TaxWatch Staff
/ Categories: Research, Taxes

Taxpayer Independence Day 2019

On Sunday, April 14, Florida TaxWatch joins the taxpayers in our state in celebrating Florida Taxpayer Independence Day 2019. On that day, Floridians are finally earning money for themselves–not for the tax collector. This symbolic date assumes that every dollar earned since January 1 goes to pay federal, state, and local tax obligations. This measure of tax burden is based on the relative size of all taxes paid in Florida to our state’s total personal income. In 2019—for the average Florida household—paying its taxes takes 103 out of 365 days, or almost three and a half months. 

It will take Floridians one more day to achieve taxpayer independence as it did last year, when the date was April 13.1 Florida’s economy is showing steady, modest growth and that—along with rebounding property values—are boosting state and local tax collections. While the federal Tax Cuts and Jobs Act helped reduce tax burdens last year, federal collections are on the rise again in 2019. This all caused the total taxes paid by Floridians to grow by an estimated 5.3 percent in 2019—growth which outpaced the rise in Floridians’ personal income of 4.4 percent. Consequently, it will take the average Florida household one more day than last year to earn enough to satisfy their tax obligations. 

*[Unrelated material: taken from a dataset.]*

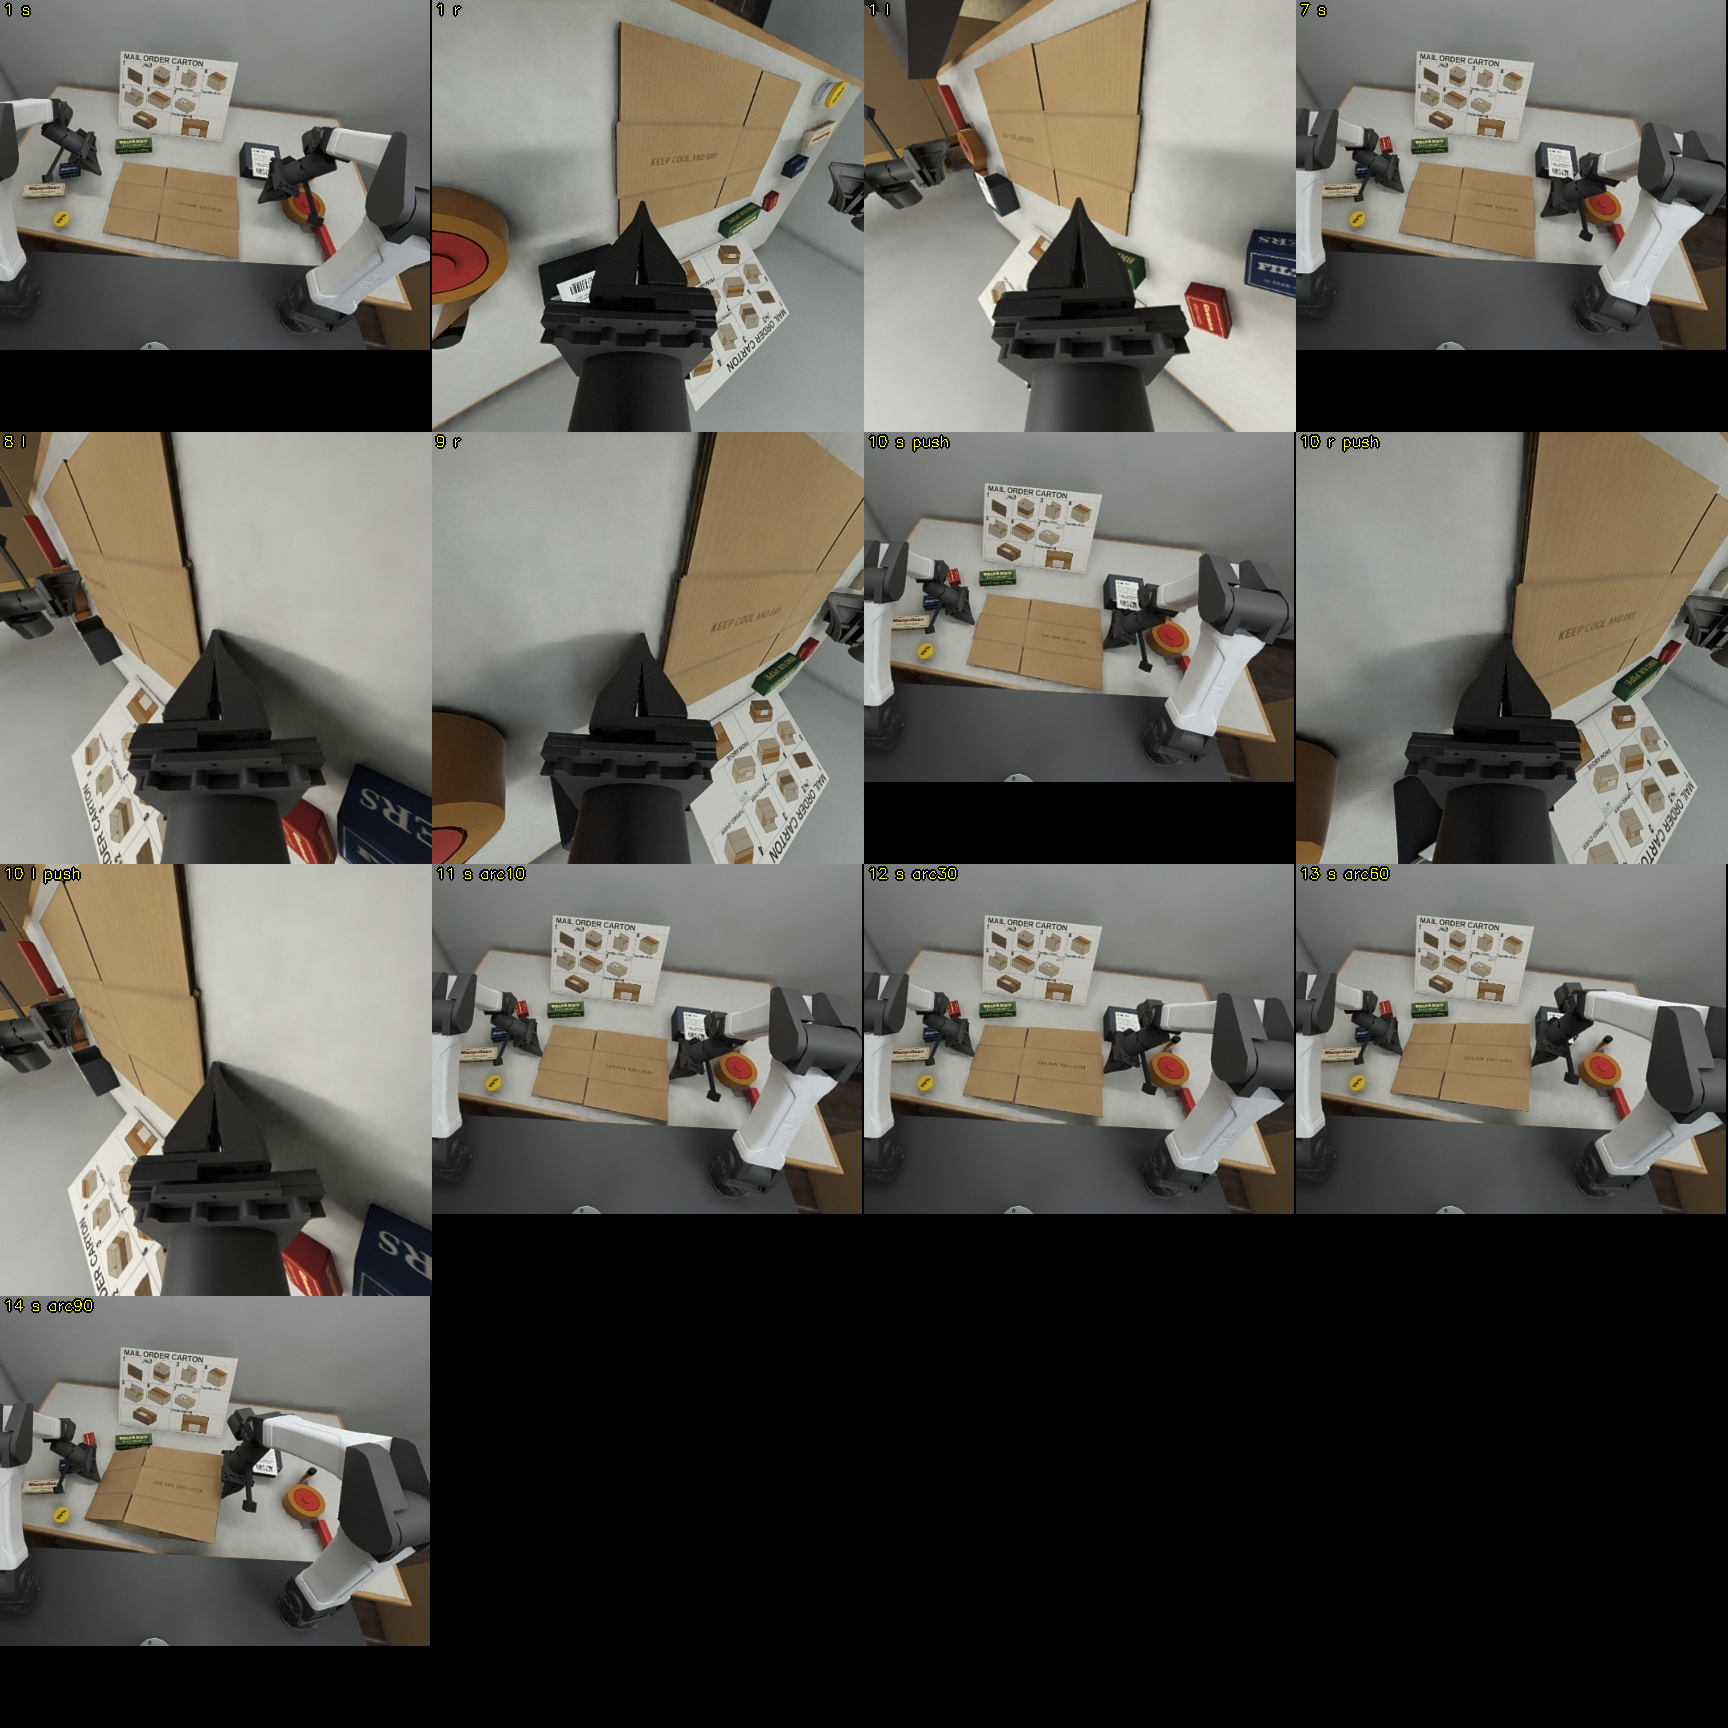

Taxpayer Independence Day (TID) for Floridians arrives nine days later than it did in 2009, when the Great Recession decimated government revenues. Despite the growth in tax revenue since the recession, tax independence still comes six days earlier than in 2006, the latest date for TID in the last 20 years. 

Historically, taxpayer independence comes sooner in Florida than for the average U.S. taxpayer, and this year should be no exception. The Tax Foundation estimates that the national “Tax Freedom Day” for 2019 is April 16—three days later than Florida’s. 

Evaluating Floridians’ tax burden on a daily basis (if working 9:00 a.m. to 5:00 p.m), Floridians’ Taxpayer Independence Time falls at 11:16 a.m. daily. This symbolic time comes 2 minutes later than in 2018. Satisfying federal taxes alone requires one hour and 33 minutes of the eight-hour workday. Paying state taxes requires an additional 22 minutes, and 20 minutes is needed for local tax obligations. Overall, the average Floridian works 2 hours and 15 minutes every day of the year just to pay all their taxes, the single largest expense incurred by citizens—more than food, housing and clothing combined.2 

Florida will contribute $301 billion in taxes to federal, state and local governments in 2019, $15 billion (5.3 percent) more than last year.